Shayle Kann: I think that’s changing in real time. Like historically, you know, there were these tier one markets like Northern Virginia or Chicago or Phoenix or whatever, Atlanta and uh, and they were where 90% of the. Demand for new data centers was gonna be, and there’s still that. But it is broadening out quickly, right?

And you see all this development in West Texas, for example. So many data centers going into Texas. And I think that’s just because of speed to power and availability and scale, right? And so I, I think that the constraint of like, you need to be in certain locations, it still matters from a, is there a workforce?

Is there, you know, can you get enough labor electricians and construction workers, and. Water and all that kind of stuff. But I think apart from that, my sense is that it is not the most important thing. The one thing I do wanna say though, about the grid thing, and you mentioned this before, but let’s reiterate it.

Your fundamental, assuming you can solve for sufficiently uh, advanced engineering to get to whatever reliability you need, your constraints then on scaling predominantly become. Power generation and delivery. So you’re still, you still need to, ’cause you’re probably gonna need some gas, you still need turbines.

Or if you’re doing a lot of solar and storage, you need solar and you need batteries, you need transformers, you need switch gear, you need whatever, all that kind of stuff. And that, that you’re now still in that supply chain problem. And I wanna, I wanna mention that because if that is the constraint on really massive scale off grid.

In a minute we’re gonna talk about Orbital, and so we can compare and contrast like which is the more challenging constraint between those two.
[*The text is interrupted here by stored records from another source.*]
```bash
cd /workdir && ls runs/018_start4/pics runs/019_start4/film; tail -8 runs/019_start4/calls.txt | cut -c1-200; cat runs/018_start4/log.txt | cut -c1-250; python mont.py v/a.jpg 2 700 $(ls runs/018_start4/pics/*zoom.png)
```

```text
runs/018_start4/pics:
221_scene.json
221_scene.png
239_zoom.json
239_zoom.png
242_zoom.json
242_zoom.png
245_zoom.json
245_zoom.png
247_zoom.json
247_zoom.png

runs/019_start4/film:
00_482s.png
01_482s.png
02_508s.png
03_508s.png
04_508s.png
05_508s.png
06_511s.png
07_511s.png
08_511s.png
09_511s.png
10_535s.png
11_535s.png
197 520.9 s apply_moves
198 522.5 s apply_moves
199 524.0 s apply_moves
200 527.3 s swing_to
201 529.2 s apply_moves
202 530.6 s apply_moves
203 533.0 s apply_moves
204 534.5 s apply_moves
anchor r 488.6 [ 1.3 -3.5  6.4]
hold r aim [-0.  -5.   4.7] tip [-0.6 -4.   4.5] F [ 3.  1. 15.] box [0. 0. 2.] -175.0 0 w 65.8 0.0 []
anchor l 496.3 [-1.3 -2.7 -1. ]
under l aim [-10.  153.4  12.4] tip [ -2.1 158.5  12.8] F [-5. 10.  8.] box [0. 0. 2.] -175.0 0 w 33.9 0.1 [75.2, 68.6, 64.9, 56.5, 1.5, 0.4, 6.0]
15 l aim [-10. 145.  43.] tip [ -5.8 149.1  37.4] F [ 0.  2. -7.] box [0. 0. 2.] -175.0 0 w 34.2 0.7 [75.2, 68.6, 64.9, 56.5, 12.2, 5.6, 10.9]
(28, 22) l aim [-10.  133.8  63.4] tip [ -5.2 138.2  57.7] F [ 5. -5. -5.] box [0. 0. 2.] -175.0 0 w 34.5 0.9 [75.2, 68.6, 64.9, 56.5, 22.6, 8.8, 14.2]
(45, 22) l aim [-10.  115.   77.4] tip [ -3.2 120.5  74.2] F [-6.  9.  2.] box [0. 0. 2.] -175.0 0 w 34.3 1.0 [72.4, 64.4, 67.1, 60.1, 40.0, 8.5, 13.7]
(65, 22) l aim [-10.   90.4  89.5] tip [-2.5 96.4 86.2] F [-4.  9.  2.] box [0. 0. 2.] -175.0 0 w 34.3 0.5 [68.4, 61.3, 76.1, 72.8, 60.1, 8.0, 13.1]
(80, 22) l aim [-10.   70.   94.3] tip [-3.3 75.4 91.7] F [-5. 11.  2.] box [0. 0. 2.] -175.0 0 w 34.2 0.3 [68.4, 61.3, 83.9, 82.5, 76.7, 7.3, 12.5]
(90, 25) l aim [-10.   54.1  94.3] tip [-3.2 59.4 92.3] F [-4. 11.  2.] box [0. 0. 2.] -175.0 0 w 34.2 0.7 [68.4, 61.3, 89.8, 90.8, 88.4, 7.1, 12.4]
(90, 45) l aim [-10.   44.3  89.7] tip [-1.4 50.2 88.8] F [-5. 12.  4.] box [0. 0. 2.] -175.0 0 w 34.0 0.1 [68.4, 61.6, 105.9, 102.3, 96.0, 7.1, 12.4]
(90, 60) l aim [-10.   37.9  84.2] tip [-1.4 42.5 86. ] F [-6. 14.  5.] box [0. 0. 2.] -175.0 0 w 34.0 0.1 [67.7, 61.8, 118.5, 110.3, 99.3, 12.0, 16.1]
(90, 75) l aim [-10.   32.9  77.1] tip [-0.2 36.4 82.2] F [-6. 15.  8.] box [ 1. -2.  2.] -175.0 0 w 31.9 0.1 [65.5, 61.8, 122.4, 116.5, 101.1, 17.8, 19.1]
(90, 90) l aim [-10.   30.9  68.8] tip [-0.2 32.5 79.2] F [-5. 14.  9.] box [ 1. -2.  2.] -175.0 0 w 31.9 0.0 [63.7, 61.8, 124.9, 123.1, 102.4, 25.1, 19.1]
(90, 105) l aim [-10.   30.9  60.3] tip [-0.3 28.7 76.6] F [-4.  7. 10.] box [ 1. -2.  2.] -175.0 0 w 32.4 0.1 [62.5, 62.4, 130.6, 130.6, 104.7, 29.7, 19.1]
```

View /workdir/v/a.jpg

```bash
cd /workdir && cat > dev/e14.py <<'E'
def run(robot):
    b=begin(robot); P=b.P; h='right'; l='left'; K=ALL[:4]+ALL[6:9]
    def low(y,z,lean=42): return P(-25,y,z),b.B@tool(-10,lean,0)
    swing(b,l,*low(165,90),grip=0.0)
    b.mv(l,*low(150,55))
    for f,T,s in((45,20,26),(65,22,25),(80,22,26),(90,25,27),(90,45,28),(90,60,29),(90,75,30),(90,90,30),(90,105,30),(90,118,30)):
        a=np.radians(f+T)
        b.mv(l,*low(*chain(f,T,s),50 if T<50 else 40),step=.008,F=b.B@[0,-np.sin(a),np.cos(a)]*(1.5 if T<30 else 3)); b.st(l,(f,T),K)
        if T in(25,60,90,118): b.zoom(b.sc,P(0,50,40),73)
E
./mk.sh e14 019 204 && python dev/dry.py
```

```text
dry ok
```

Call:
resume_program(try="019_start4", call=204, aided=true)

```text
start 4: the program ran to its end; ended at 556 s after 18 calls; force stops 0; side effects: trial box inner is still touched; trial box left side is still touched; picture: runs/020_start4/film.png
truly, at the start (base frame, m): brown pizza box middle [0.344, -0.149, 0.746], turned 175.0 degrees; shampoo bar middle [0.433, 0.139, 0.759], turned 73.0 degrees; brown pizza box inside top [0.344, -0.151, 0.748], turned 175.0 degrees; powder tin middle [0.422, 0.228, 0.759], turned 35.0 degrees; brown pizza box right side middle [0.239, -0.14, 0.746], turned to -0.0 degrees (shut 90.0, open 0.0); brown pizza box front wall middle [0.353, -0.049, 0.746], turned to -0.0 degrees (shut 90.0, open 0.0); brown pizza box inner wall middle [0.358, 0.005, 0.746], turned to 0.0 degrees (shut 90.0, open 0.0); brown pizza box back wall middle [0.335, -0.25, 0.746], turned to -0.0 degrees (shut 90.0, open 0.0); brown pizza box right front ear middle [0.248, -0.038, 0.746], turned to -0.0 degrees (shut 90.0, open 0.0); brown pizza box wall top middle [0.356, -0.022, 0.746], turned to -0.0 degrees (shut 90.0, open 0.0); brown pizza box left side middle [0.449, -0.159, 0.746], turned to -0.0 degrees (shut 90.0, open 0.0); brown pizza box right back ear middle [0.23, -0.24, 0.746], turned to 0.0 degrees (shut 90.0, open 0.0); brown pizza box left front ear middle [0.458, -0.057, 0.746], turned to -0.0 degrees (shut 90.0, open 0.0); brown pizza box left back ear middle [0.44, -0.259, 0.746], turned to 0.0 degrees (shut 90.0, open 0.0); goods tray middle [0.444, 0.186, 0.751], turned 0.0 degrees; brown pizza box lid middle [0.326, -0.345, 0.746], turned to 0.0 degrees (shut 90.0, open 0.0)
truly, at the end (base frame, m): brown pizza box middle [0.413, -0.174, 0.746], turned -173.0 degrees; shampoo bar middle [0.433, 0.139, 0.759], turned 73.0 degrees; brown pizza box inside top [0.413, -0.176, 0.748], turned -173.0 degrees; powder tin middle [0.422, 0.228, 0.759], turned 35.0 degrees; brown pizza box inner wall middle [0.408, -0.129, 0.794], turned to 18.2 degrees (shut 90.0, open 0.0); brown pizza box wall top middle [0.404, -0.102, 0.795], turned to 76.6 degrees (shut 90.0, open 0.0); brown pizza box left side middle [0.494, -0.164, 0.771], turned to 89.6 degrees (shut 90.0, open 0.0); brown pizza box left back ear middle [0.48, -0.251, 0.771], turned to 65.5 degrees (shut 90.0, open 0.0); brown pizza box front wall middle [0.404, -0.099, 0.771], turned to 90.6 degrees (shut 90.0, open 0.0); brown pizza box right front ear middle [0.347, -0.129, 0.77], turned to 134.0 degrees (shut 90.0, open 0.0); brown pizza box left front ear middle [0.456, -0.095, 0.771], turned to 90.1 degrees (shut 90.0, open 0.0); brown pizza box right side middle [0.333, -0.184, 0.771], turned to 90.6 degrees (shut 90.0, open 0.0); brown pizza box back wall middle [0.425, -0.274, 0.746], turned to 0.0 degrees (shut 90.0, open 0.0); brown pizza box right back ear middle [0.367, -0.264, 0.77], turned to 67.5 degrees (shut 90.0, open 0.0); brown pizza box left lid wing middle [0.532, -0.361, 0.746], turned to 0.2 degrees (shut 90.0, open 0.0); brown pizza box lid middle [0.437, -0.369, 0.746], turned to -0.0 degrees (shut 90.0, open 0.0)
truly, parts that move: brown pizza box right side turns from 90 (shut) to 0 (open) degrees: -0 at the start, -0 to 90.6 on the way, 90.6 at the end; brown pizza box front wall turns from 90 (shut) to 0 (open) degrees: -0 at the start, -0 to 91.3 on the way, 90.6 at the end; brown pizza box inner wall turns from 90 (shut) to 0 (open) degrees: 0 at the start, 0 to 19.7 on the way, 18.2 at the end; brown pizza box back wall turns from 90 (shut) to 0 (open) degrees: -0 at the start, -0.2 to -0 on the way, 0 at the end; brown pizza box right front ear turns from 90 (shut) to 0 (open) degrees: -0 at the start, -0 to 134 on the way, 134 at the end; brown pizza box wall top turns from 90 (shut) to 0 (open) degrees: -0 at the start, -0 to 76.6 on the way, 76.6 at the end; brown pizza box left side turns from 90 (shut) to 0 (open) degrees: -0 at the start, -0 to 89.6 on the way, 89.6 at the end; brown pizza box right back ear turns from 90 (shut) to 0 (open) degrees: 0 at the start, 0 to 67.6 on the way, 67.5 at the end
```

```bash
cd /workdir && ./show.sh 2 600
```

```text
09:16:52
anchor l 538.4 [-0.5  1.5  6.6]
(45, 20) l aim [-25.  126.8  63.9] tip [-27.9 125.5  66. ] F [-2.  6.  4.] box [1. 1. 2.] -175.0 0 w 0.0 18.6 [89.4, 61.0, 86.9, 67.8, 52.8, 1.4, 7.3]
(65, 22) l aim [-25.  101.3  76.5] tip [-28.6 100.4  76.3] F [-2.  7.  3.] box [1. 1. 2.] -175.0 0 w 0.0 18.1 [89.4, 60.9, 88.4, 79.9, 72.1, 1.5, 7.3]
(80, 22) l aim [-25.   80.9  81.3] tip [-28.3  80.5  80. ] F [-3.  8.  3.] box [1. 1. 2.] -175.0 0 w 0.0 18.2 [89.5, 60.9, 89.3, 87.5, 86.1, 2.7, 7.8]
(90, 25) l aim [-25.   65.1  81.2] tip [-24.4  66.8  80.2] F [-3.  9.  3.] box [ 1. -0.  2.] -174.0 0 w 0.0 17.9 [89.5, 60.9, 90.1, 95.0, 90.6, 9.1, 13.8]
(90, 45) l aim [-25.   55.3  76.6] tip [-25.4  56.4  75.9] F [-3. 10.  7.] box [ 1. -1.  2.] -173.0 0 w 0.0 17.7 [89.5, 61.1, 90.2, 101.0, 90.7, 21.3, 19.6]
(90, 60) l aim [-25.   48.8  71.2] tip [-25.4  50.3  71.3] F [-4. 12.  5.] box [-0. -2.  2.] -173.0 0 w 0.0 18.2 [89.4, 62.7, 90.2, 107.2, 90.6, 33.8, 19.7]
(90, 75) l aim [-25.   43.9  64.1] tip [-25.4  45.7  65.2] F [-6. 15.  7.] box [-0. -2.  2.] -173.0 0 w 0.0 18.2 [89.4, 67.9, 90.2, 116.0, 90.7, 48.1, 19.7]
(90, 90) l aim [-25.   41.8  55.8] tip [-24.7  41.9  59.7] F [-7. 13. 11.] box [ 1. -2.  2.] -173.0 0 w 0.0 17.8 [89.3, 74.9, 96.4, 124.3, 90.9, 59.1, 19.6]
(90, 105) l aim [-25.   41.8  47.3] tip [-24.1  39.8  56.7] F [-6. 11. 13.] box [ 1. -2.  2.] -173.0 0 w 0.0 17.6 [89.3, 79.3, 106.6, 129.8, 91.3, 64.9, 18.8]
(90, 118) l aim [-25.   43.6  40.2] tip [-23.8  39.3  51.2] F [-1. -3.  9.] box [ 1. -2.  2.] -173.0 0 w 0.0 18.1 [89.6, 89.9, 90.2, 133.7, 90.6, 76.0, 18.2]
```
Jake Elder: Yeah, no, that’s a great, great reminder. You’re still stuck with all the generation and supply chain issues. Maybe with one possible exception, which is that your gas infrastructure is gonna likely be smaller and more mod modular, right? Like, you’re not gonna have a 500 megawatt, you know, combined cycle turbine.

That’s your sole generation asset for a, a massive data center just because of the redundancy issues. And so. You can get a lot of one mega reciprocating engines today. I know you can find some smaller, a derivative turbines or, you know, all repurpose jet engines if you wanna get a little bit crazy. But I do think the off-grid option in some ways maybe shortcuts the actual supply chain bottlenecks on the generation equipment side, at least to some extent relative to the other options.

But agree with you. There’s still a bunch of other pieces of equipment, transformers, et cetera, that, that you’re stuck waiting for.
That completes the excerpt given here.